Recommendations have been made in the report to address these areas for improvement. Management has reviewed and agrees with the findings contained in this report and a Management Action Plan has been developed to address the recommendations (see Annex E).
Statement of assurance
This mandate was conducted at a moderate level of assurance.
In my professional judgment as Chief Audit Executive, sufficient and appropriate audit procedures have been conducted and evidence gathered to support the accuracy of the opinion provided and contained in this report. The opinion is based on a comparison of the conditions, as they existed at the time, against pre-established audit criteria that were agreed on with management. The opinion is applicable only to the area examined. The evidence was gathered in compliance with Treasury Board policy, directives and standards on internal audit and the procedures used meet the professional standards of the Institute of Internal Auditors. The evidence gathered was sufficient to provide senior management with proof of the opinion derived from the internal audit.
__________________________________ Date: __________________
Chief audit Executive
CSC’s 2011-2014 Risk-Based Audit Plan (RBAP) identified IT Security as an area of moderate audit priority. The RBAP requires that an audit of IT Security be completed in 2011-2012 with the objective of providing reasonable assurance that the processes in place throughout CSC are efficient, effective, and meet regulations.

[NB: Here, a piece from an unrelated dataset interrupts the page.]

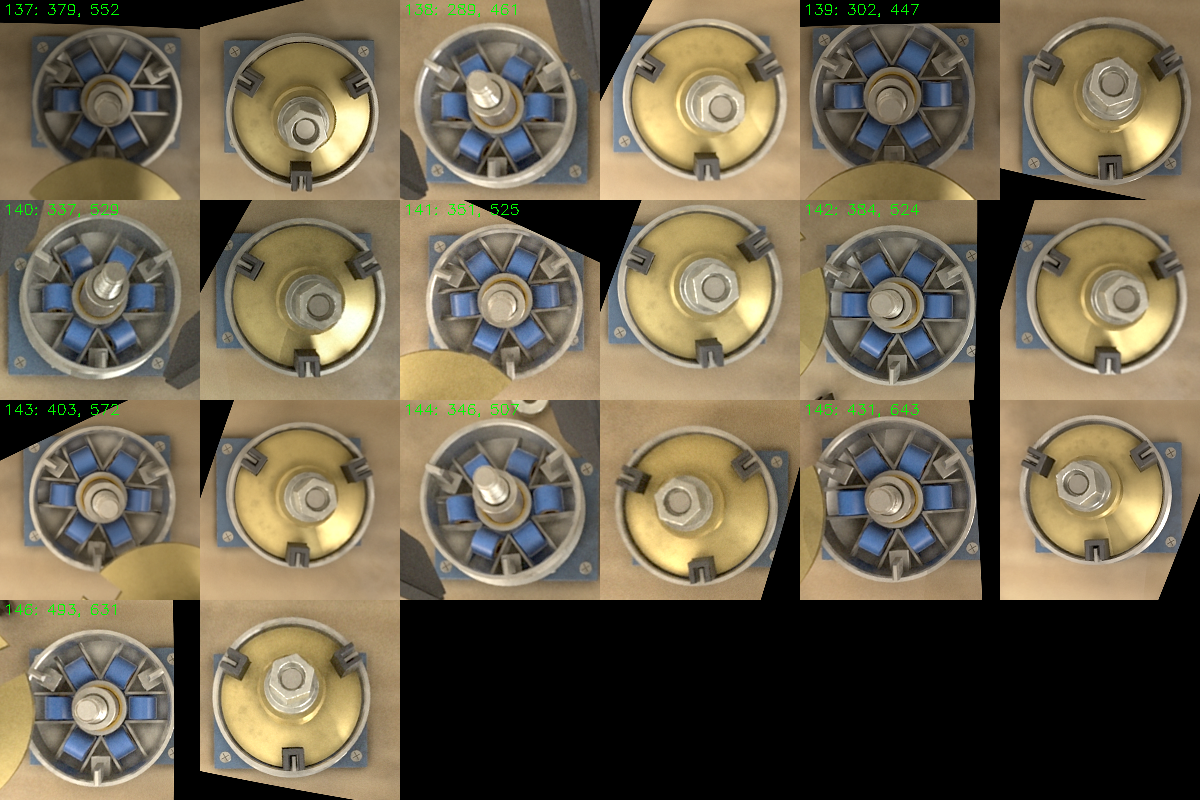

The Treasury Board (TB) Policy on Government Security states that “government security is the assurance that information, assets and service are protected against compromise. The extent to which government can ensure its own security, directly affects its ability to ensure the continued delivery of services that contribute to the health, safety, economic well-being and security of Canadians.”1
The TB Operational Security Standard: Management of Information Technology Security (MITS) then “defines the baseline security requirements that federal departments must fulfill to ensure the security of information and information technology (IT) assets under their control.”2 Baseline requirements include such matters as IT Security policy, defined roles and responsibilities, incident management, and vulnerability management. MIT identifies IT security as “an integral part of continuous program and service delivery. To avoid the loss of service and trust that IT security breaches can cause, departments need to view IT security as a business imperative; a service enabler.”3
The MITS standard further details that “IT continues to rapidly advance in support of greater interconnectedness and improved service delivery. At the same time, the number and potential severity of threats, vulnerabilities and incidents similarly increase. Departments need to be aware of this evolving environment, and understand how to manage their IT security programs in order to respond.”4
MITS identifies that in order for departments to protect information and ensure service delivery, they must continuously monitor system performance to rapidly detect:
- attempts (failed or successful) to gain unauthorized access to a system, or to bypass security mechanisms;
- unauthorized probes or scans to identify system vulnerabilities;
- unplanned disruption of systems or services;
- denial-of-service attacks; unauthorized changes to system hardware, firmware, or software; and
- system performance anomalies and known attack signatures.5
A glossary of terms is available in Annex D.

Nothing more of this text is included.